= Conformal loop ensemble =

In critical percolation on the honeycomb lattice, each hexagon face is colored red or black independently with equal probability. Every interface separating a black cluster from a red cluster is shown in green. This random collection of interfaces converges in law to CLE_{6} as the lattice spacing goes to zero.

To define a random interface converging to SLE, we fix the colors of the hexagons along the boundary of the domain. This procedure defines a single interface separating red hexagons from black hexagons. This path converges in law to SLE_{6} as the lattice spacing goes to zero.

A conformal loop ensemble (CLE_{κ}) is a random collection of non-crossing loops in a simply connected, open subset of the plane. These random collections of loops are indexed by a parameter κ, which may be any real number between 8/3 and 8. CLE_{κ} is a loop version of the Schramm–Loewner evolution: SLE_{κ} is designed to model a single discrete random interface, while CLE_{κ} models a full collection of interfaces.

In many instances for which there is a conjectured or proved relationship between a discrete model and SLE_{κ}, there is also a conjectured or proved relationship with CLE_{κ}. For example:

- CLE_{3} is the limit of interfaces for the critical Ising model.
- CLE_{4} may be viewed as the 0-set of the Gaussian free field.
- CLE_{16/3} is a scaling limit of cluster interfaces in critical FK Ising percolation.
- CLE_{6} is a scaling limit of critical percolation on the triangular lattice.

==Constructions==

For 8/3 < κ < 8, CLE_{κ} may be constructed using a branching variation of an SLE_{κ} process. When 8/3 < κ ≤ 4, CLE_{κ} may be alternatively constructed as the collection of outer boundaries of Brownian loop soup clusters.

==Properties==

CLE_{κ} is conformally invariant, which means that if $\varphi:D\to D'$ is a conformal map, then the law of a CLE in D is the same as the law of the image of all the CLE loops in D under the map $\varphi$.

Since CLE_{κ} may be defined using an SLE_{κ} process, CLE loops inherit many path properties from SLE. For example, each CLE_{κ} loop is a fractal with almost-sure Hausdorff dimension 1 + κ/8. Each loop is almost surely simple (no self intersections) when 8/3 < κ ≤ 4 and almost surely self-touching when 4 < κ < 8.

The set of all points not surrounded by any loop, which is called the gasket, has Hausdorff dimension 1 + 2/κ + 3κ/32 almost surely (random soups, carpets and fractal dimensions by Nacu and Werner. Since this dimension is strictly greater than 1+κ/8, there are almost surely points not contained in or surrounded by any loop. However, since the gasket dimension is strictly less than 2, almost all points (with respect to area measure) are contained in the interior of a loop.

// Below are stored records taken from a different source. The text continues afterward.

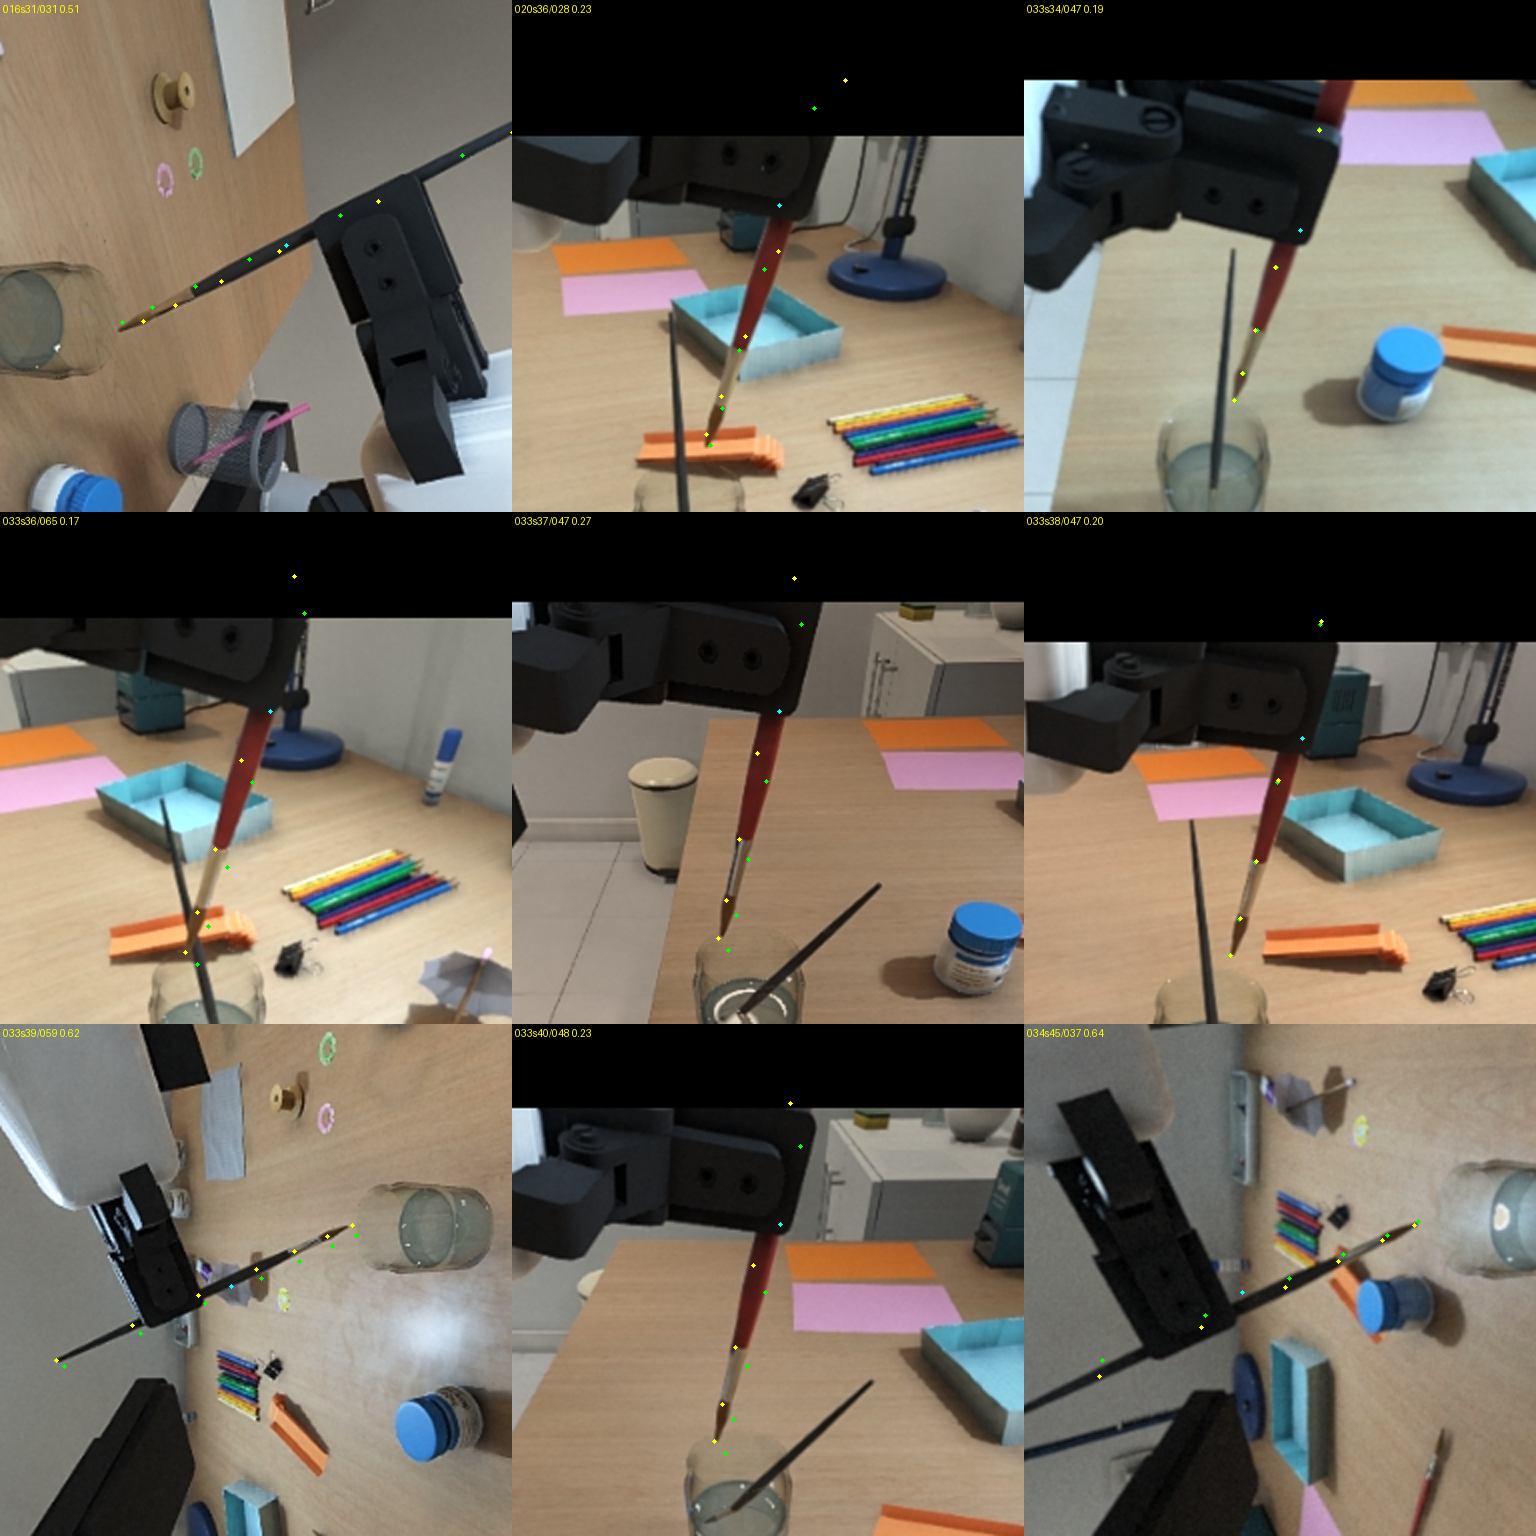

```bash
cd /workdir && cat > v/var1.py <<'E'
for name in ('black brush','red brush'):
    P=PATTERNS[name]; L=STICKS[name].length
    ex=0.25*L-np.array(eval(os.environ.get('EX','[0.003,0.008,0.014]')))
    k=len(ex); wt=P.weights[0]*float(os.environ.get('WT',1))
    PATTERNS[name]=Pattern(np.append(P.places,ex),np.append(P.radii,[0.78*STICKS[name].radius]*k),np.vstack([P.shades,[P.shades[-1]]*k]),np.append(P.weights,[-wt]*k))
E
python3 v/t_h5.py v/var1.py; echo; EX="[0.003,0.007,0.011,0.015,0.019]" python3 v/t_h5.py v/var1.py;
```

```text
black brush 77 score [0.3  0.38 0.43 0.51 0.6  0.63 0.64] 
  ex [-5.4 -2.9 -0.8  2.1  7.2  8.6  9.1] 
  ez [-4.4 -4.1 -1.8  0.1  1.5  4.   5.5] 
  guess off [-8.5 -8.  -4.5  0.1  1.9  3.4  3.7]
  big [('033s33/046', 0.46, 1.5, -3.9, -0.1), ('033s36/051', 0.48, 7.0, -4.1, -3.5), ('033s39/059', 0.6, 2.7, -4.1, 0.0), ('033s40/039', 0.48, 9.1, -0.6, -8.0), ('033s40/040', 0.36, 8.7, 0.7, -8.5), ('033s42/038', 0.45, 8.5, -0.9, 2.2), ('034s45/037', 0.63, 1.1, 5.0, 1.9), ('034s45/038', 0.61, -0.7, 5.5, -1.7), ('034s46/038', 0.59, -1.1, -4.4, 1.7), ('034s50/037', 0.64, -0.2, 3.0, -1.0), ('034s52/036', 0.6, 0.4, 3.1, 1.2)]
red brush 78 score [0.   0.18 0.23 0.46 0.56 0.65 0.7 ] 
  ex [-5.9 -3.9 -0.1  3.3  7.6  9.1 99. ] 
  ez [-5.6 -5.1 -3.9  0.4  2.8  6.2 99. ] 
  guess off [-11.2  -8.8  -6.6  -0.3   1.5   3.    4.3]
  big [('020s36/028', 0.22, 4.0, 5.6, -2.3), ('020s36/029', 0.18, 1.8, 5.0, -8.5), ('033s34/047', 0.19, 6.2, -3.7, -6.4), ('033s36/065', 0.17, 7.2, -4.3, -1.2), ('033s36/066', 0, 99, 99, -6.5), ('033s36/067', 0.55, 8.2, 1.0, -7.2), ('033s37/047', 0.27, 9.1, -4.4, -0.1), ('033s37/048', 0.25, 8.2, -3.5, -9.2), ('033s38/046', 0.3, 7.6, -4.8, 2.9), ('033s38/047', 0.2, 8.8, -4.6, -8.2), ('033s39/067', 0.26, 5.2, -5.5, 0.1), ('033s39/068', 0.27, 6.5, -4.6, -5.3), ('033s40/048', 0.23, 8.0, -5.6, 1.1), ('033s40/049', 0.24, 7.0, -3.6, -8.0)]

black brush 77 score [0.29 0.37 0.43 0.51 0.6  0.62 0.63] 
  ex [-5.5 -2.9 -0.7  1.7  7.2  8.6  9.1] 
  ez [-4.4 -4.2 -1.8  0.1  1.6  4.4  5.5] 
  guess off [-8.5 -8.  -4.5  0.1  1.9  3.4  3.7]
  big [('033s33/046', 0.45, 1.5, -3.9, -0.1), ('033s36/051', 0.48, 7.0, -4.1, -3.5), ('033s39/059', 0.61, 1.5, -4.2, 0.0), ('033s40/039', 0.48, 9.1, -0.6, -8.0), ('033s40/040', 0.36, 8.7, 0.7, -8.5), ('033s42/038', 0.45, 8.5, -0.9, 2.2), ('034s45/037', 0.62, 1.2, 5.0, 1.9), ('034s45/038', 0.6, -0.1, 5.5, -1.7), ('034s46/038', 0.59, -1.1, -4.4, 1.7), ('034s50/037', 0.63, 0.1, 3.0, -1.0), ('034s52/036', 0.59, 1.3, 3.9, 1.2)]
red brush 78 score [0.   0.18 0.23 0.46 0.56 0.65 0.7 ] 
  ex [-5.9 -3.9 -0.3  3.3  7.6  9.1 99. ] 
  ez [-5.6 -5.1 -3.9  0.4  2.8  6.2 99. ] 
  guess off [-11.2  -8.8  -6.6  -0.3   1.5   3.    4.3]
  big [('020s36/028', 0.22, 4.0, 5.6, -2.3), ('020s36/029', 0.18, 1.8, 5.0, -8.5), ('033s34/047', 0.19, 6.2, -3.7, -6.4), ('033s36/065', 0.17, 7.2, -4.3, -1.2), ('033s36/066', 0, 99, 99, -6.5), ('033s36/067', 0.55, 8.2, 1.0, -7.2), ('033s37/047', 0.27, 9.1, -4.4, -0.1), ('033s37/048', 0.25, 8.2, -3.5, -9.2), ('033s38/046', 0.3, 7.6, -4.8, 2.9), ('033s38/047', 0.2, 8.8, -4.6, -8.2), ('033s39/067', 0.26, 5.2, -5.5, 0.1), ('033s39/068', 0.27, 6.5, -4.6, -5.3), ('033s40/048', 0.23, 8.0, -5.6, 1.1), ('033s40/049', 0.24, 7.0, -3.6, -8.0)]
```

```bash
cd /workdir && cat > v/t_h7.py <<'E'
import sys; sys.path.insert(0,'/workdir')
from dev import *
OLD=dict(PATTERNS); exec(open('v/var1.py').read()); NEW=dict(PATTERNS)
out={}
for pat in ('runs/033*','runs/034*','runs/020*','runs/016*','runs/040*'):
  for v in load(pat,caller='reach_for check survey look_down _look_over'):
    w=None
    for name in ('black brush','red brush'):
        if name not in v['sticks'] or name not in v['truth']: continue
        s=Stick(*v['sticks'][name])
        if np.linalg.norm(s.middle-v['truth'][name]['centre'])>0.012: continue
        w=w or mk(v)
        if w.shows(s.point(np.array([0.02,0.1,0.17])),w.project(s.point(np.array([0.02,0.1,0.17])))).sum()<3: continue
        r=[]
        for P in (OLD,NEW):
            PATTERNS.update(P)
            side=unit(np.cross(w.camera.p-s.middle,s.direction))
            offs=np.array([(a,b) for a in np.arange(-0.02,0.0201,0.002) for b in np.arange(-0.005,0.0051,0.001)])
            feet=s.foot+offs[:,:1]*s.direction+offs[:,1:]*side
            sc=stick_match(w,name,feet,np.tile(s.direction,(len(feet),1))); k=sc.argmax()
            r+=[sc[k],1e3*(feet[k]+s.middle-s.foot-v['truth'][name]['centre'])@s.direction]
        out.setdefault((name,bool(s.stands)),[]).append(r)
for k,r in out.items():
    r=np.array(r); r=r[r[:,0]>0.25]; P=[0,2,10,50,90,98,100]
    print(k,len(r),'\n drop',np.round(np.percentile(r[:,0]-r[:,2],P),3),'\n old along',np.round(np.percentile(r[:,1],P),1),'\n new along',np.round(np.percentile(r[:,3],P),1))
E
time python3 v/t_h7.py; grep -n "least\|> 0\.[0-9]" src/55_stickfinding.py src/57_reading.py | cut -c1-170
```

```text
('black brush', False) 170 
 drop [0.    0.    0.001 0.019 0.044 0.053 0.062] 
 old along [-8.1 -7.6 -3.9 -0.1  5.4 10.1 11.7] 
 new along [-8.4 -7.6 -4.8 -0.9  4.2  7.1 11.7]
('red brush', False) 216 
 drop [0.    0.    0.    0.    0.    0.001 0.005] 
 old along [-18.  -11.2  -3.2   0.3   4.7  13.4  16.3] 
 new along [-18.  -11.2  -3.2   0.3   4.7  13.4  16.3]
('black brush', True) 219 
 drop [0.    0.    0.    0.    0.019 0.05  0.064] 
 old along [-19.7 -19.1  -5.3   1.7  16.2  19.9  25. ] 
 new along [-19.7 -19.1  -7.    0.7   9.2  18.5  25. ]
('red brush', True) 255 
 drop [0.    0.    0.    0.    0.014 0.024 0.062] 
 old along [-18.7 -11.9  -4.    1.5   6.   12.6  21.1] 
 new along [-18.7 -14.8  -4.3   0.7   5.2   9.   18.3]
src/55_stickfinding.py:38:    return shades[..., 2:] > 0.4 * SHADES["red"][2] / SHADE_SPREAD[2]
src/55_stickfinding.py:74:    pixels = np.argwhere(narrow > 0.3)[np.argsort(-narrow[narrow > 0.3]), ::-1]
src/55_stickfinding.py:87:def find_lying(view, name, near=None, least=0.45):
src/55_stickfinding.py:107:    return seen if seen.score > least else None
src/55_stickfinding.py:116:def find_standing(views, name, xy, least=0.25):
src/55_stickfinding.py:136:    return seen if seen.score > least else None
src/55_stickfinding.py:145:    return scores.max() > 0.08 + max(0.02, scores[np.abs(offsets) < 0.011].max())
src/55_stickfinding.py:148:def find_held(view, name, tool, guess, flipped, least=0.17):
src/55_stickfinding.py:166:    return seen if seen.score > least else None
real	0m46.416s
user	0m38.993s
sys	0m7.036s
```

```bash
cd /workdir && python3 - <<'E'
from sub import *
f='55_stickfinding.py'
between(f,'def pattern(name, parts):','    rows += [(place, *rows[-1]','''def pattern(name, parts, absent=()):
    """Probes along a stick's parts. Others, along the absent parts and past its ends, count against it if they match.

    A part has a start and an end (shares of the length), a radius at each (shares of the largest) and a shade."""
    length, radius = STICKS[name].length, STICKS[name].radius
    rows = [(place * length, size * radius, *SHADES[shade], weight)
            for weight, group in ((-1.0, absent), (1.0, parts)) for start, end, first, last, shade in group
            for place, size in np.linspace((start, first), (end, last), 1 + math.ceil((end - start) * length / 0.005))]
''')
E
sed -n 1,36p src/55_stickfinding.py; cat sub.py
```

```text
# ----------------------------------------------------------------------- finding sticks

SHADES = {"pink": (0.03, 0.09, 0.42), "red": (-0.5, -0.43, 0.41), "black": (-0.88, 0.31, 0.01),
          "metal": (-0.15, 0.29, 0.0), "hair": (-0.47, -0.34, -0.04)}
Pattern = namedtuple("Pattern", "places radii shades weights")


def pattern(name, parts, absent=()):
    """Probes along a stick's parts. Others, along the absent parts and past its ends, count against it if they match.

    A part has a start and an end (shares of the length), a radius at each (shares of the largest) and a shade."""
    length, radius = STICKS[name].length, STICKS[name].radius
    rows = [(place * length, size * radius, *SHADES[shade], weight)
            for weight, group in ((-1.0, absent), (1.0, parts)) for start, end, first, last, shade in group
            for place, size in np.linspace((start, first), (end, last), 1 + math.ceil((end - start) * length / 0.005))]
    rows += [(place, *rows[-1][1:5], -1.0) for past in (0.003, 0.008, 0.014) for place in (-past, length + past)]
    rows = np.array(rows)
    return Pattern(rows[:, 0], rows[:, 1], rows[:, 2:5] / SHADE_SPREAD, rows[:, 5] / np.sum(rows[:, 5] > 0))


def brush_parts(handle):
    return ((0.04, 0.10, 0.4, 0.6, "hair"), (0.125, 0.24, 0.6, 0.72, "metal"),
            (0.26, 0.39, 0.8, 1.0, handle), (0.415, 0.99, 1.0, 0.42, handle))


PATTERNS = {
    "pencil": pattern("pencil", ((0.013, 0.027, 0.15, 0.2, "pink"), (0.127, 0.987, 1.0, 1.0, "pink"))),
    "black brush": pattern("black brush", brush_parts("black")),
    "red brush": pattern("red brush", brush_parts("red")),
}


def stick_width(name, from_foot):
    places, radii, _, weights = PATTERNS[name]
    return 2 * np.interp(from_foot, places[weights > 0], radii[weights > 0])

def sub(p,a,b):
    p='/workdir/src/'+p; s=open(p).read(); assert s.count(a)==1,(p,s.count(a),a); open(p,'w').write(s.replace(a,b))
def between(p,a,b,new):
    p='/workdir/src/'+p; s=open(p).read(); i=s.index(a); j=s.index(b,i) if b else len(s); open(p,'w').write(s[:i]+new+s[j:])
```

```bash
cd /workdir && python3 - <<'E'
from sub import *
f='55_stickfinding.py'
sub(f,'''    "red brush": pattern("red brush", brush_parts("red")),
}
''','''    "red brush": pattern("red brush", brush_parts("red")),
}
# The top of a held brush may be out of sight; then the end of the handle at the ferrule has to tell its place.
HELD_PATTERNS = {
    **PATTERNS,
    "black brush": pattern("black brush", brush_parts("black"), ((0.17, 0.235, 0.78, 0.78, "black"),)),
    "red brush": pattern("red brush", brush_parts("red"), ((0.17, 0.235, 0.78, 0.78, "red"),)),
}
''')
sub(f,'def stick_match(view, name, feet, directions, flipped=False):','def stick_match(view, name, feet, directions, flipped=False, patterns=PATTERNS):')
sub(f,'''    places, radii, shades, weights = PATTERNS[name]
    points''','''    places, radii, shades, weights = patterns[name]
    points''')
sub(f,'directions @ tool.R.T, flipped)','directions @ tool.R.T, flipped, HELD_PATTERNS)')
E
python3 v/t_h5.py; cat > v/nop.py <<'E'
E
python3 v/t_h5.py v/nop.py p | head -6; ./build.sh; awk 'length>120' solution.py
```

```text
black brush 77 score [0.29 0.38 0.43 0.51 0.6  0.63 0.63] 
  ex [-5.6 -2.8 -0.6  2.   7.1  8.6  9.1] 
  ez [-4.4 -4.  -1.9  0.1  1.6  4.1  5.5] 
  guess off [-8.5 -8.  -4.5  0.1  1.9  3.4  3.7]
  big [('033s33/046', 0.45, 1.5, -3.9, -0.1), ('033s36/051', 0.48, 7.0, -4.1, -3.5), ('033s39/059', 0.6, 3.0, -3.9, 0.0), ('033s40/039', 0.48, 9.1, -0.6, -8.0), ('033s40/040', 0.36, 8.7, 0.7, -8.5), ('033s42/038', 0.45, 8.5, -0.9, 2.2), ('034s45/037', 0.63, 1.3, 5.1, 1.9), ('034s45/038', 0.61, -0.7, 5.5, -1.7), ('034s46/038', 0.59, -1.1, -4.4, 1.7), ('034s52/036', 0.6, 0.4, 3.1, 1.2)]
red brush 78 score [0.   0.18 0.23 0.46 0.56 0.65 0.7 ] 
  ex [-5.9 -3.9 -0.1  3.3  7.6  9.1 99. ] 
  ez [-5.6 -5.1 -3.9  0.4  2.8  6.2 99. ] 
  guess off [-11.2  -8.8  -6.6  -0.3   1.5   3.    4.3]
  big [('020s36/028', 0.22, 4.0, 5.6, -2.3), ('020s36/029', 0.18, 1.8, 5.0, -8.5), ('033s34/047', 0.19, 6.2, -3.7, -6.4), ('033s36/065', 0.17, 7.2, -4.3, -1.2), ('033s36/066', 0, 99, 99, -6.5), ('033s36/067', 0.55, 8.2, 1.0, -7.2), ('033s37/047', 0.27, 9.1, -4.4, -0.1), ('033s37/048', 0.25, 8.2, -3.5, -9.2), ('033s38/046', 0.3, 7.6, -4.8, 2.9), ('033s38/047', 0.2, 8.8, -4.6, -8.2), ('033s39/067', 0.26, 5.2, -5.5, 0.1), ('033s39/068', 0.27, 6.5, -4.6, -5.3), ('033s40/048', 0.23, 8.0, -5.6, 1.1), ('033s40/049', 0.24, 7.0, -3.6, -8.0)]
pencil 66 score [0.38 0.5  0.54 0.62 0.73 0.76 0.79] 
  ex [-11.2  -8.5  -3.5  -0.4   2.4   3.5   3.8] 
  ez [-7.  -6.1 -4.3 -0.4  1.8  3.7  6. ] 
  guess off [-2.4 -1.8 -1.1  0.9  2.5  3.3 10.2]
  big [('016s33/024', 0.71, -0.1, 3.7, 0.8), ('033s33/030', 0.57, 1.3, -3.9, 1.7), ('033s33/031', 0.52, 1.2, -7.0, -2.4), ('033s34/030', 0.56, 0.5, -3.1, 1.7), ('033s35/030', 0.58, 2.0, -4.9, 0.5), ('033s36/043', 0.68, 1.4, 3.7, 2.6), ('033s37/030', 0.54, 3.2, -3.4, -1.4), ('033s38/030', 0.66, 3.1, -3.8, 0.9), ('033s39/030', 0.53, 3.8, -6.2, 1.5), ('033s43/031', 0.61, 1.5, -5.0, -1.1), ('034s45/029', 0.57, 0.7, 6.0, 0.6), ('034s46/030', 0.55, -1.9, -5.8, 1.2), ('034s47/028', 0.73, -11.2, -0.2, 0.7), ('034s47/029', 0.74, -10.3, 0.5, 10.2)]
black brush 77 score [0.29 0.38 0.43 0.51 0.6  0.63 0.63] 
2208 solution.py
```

CLE is sometimes defined to include only the outermost loops, so that the collection of loops is non-nested (no loop is contained in another). Such a CLE is called a simple CLE to distinguish it from a full or nested CLE. The law of a full CLE can be recovered from the law of a simple CLE as follows. Sample a collection of simple CLE loops, and inside each loop sample another collection of simple CLE loops. Infinitely many iterations of this procedure gives a full CLE.